Boltzmann’ın tanımladığı termodinamik dengeden bu tür bir dalgalanma ile içinde yaşadığımız Evren arasındaki anahtar fark, Evren’in genişlediğidir. Kararlı durumdaki kaosun sonsuz ve ebedi bir metaevreninde, bir dalgalanmanın tıpkı bizimki gibi olan, ama genişlemeyen bir evren üretmesi oldukça olası, fakat son derecede enderdir; ama önceden gördüğümüz gibi, bu tek bir oda tek bir gezegen veya hatta bir kaosun ortasında yüzen çıplak bir insan beyni üreten bir dalgalanmanın olmasından çok daha az olasıdır. Evren’imizin bir Büyük Patlama ile başlaması bakış açımızı değiştirir; ima ettiğim ve tam olarak bir sonraki bölümde anlatacağım gibi, dalgalanmaların bir Büyük Patlama oluşturduğu düşünüldüğü sürece genişleyen evren yalıtılmış bir insan beyni oluşturmaktan çok daha kolaydır. Fakat bildiğimiz şekilde Evren’in nasıl doğduğuna gelmeden önce, bizim özel Evrenimizin, yani bizim türde evrenin, yapısı bize termodinamik ve zaman oku üzerine biraz daha farklı bir bakış açısı verir.

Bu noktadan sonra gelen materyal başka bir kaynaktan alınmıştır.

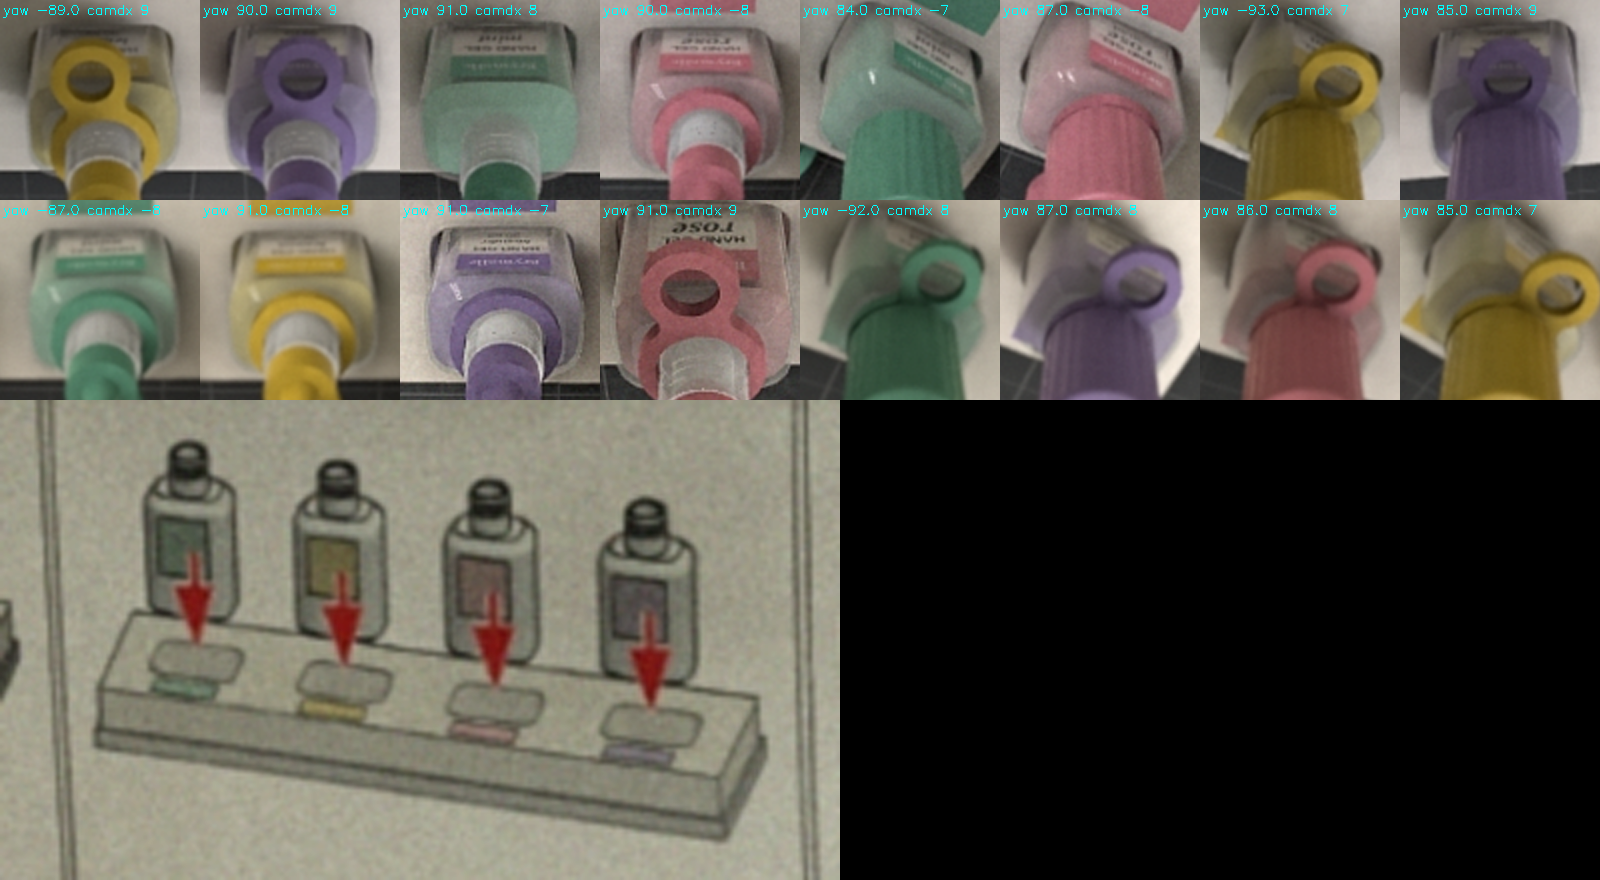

Ayrıca genişleyen evrenin kütleçekim tarafından bir arada duran madde yığınlarını içerdiği gerçeği her şeyi daha enteresan bir hale getirir.

Klasik termodinamik büyük ölçüde 19. yüzyılda Clausius, Kelvin, Boltzmann ve Amerikan Josiah VVilliard Gibbs gibi öncüler tarafından geliştirildi. Klasik termodinamik esasen dengedeki sistemleri ele alır. Örneğin önceden tanımladığım gaz kutusundaki bölme kaldırıldığında gazın tüm kutuyu doldurmak için yayılacağını, çünkü gazla dolu olan kutunun bir denge durumunda olduğunu bize anlatabilir. Ama başarılarına rağmen, klasik termodinamik gaz kutuyu doldururken, yani dengede değilken ne olduğunu açıklamada çok başarılı değildir. Aslında, başka bir yerde ele aldığım üzere, klasik termodinamik zaman yokmuş gibi davranır. Gazın bir kutuyu doldurmak için yayılması ve çok daha karmaşık sistemler, birbirinden ufacık aşamalarla aynlan, ama her biri “statik” olan biraz farklı durumların dizisi cinsinden tanımlanır. Çok küçük derecede aşamalar, aslında, gazın kutuyu doldurması için sonsuz uzunlukta olması anlamına gelir; dolayısıyla bu yaklaşımla ilgili açıkça bir kusur vardır. İsmindeki “dinamik” terimi değişimi ima etse de, klasik termodinamik aslında hiç de değişimi tanımlamaz ve entropi gibi anahtar kavramlar, dengedeki sistemlerin hesaplamasıyla, dengedeki bir sistemi dengedeki başka bir sistemle veya tıpkı bölme çekilmeden önce ve çekildikten sonra olduğu gibi aynı sistemi farklı bir durumdayken karşılaştırarak çözülmüştür. Bu anahtar kavramların yanlış olduğu anlamına değil, tüm hikâyeyi anlatmadıkları anlamına gelir.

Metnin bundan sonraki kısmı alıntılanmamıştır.